Su nombre aparece detrás de Merry, Legolas, Bilbo y buena parte de los intérpretes británicos e irlandeses que viajaron a Nueva Zelanda. Algunos ya contaban con una carrera consolidada. Otros llegaron casi recién salidos de las escuelas de interpretación. Esa mezcla dio a las películas una identidad difícil de separar hoy de la Tierra Media.

Para el público tolkiendil, John Hubbard pertenece a ese grupo de profesionales cuyo trabajo permanece fuera de plano, pero termina fijando para siempre la voz, el gesto y el rostro de los personajes de Tolkien.

Referencias

[1] Hubbard Casting fue fundada por Ros y John Hubbard en 1976 y continuó como empresa familiar.

[2] Los créditos de la trilogía identifican a John Hubbard y Amy MacLean como responsables del casting británico.

[3] Dominic Monaghan relató que John Hubbard dirigió su audición y le comunicó posteriormente que había conseguido el papel.

[4] Orlando Bloom explicó su relación previa con Ros y John Hubbard y sus pruebas para Faramir y Legolas.

[5] John y Amy Hubbard aparecen acreditados en las tres películas de El Hobbit.

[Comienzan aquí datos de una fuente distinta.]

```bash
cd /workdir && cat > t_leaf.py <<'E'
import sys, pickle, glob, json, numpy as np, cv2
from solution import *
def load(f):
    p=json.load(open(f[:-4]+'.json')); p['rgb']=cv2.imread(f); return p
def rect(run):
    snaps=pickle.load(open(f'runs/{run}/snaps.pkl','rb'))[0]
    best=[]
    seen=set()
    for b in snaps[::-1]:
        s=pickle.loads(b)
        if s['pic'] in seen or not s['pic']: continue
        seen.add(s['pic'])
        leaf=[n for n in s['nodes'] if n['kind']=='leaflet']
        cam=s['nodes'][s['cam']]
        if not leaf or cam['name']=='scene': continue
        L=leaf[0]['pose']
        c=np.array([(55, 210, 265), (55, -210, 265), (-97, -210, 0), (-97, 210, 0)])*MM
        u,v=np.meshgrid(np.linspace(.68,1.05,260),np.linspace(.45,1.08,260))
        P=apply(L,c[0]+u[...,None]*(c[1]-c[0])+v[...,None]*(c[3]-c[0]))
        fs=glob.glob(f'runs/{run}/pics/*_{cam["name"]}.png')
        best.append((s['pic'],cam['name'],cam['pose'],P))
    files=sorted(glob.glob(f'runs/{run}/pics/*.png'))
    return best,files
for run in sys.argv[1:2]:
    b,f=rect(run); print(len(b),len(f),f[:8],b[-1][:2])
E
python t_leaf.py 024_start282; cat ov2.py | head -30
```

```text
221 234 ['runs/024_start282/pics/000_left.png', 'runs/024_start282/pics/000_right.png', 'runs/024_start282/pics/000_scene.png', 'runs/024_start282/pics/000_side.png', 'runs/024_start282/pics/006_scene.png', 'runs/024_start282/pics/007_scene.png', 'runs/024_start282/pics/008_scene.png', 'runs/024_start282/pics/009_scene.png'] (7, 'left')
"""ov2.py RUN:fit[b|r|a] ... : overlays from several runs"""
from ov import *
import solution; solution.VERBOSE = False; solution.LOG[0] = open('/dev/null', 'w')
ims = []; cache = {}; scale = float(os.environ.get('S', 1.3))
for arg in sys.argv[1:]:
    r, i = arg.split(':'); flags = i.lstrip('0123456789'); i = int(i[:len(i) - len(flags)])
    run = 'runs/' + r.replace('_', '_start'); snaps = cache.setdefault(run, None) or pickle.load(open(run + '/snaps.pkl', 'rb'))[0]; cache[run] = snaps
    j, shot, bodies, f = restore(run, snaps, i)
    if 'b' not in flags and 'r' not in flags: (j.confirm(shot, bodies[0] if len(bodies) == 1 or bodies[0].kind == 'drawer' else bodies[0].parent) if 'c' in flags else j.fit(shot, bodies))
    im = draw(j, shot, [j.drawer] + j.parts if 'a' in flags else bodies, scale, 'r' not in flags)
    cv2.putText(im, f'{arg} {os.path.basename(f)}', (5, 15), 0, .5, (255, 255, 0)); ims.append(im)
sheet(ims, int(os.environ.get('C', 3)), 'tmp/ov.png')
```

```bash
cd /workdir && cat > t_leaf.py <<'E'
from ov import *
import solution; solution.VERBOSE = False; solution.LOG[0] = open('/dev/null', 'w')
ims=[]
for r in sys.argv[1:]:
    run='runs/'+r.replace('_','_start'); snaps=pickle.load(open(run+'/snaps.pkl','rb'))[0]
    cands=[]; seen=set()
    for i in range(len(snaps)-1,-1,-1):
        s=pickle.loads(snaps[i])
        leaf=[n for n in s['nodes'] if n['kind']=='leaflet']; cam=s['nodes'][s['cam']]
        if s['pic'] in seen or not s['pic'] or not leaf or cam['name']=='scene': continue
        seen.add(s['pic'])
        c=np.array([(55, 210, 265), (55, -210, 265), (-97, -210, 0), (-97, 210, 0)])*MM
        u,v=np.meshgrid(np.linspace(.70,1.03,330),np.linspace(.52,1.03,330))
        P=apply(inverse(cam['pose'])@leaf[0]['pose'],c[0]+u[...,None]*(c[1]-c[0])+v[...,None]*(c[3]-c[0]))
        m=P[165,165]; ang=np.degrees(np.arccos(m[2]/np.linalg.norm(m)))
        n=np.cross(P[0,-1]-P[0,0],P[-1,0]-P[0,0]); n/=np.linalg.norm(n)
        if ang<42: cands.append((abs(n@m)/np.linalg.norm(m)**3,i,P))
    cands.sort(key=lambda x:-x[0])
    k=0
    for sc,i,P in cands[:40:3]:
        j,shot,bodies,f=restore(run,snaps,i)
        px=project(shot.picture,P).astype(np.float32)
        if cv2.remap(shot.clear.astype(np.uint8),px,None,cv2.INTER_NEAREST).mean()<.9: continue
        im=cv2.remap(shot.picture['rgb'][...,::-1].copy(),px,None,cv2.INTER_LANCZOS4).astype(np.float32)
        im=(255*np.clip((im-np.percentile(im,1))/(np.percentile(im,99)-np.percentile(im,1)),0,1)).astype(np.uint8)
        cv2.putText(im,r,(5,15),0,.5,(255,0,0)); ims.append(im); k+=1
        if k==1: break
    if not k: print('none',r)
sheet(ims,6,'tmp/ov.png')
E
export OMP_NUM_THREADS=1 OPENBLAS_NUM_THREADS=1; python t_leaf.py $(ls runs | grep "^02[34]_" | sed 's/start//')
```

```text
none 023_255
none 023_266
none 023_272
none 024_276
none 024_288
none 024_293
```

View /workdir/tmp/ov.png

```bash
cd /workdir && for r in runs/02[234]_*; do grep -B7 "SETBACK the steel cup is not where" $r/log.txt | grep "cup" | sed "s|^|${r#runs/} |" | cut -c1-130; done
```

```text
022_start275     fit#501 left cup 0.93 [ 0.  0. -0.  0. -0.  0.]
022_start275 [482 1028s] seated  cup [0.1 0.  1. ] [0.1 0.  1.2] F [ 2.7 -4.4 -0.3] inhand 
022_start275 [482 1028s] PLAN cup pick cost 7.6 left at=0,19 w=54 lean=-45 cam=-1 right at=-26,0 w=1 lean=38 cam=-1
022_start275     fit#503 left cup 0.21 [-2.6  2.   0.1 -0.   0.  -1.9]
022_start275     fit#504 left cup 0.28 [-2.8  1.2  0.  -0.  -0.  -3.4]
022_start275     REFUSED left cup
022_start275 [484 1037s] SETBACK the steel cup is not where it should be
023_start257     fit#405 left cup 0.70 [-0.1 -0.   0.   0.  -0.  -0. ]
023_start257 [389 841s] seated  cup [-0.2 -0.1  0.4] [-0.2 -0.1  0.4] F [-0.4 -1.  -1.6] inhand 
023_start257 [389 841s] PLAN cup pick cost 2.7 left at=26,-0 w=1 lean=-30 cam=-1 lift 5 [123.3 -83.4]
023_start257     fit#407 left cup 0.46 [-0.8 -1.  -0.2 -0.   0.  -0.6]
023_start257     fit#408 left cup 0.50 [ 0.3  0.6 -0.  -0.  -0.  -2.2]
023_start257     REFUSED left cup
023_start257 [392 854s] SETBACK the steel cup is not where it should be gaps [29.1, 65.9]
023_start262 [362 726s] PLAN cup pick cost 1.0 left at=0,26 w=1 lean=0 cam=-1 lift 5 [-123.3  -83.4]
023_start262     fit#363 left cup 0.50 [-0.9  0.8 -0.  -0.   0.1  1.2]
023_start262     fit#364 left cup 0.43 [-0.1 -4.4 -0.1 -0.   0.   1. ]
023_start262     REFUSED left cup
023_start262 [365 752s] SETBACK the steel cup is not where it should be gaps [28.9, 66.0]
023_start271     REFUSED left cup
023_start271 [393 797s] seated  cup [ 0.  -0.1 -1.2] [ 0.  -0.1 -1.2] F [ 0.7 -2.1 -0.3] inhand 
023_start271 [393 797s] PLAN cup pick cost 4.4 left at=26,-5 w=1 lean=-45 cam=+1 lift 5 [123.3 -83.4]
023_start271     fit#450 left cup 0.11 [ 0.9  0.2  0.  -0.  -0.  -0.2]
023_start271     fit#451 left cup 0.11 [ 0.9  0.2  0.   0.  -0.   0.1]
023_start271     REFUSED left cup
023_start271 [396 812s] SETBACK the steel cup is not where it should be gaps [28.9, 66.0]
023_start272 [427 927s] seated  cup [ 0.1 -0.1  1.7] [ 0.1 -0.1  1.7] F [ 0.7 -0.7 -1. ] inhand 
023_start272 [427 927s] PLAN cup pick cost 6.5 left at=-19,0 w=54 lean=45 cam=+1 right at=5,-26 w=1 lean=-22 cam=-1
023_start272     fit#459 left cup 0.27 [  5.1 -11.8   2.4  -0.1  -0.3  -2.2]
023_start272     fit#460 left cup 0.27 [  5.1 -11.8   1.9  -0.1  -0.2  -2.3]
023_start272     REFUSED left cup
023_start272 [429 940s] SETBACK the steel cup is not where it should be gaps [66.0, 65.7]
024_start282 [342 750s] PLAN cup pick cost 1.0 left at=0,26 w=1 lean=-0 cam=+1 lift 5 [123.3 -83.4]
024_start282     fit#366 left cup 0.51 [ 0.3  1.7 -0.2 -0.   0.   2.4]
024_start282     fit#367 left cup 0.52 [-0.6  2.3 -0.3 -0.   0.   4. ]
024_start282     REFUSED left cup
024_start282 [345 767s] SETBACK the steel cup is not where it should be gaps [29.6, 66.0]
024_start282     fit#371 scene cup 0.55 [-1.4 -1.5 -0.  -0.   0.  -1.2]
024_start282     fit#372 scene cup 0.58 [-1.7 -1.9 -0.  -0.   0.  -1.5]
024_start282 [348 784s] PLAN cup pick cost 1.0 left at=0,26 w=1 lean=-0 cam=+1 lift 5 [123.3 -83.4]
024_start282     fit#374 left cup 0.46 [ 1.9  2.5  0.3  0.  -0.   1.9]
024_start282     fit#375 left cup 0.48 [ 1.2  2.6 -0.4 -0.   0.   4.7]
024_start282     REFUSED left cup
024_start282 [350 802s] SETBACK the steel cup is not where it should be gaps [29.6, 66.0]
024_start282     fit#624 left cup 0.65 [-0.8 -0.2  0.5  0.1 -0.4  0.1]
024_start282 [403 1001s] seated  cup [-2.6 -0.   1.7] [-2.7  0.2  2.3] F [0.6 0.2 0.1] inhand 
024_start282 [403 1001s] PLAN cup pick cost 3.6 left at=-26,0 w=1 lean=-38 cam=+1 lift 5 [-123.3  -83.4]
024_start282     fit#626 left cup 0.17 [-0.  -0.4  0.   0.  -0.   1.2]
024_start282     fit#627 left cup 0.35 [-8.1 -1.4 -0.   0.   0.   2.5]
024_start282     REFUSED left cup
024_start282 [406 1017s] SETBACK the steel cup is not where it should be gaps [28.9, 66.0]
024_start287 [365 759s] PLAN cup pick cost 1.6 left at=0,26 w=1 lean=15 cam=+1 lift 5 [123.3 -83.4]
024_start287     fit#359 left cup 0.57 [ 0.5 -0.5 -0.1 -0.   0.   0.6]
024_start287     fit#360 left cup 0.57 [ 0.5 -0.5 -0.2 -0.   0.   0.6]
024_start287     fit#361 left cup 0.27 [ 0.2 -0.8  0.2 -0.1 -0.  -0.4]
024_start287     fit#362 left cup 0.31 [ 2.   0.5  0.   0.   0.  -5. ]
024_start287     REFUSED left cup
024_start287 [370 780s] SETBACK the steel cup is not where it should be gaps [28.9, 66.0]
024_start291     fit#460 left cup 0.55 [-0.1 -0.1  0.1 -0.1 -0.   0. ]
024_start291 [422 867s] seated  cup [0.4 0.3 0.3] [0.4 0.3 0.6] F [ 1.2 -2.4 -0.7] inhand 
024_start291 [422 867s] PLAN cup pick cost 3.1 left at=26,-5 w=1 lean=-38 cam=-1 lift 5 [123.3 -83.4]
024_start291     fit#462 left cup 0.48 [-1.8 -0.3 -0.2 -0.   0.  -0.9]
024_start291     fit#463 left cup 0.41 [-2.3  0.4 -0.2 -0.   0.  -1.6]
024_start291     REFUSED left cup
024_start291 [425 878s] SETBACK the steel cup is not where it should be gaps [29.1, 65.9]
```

[6] Martin Freeman describió su prueba grabada y Peter Jackson explicó por qué modificó el calendario para conservarlo como Bilbo.

[7] La entrevista tuvo lugar durante la visita de los Hubbard a Madrid en abril de 2011.

[8] La agencia de representación de John y Ros Hubbard recoge sus principales trabajos en cine y televisión.

[9] Ros y John Hubbard recibieron el reconocimiento de los Oscar Wilde Awards en 2011.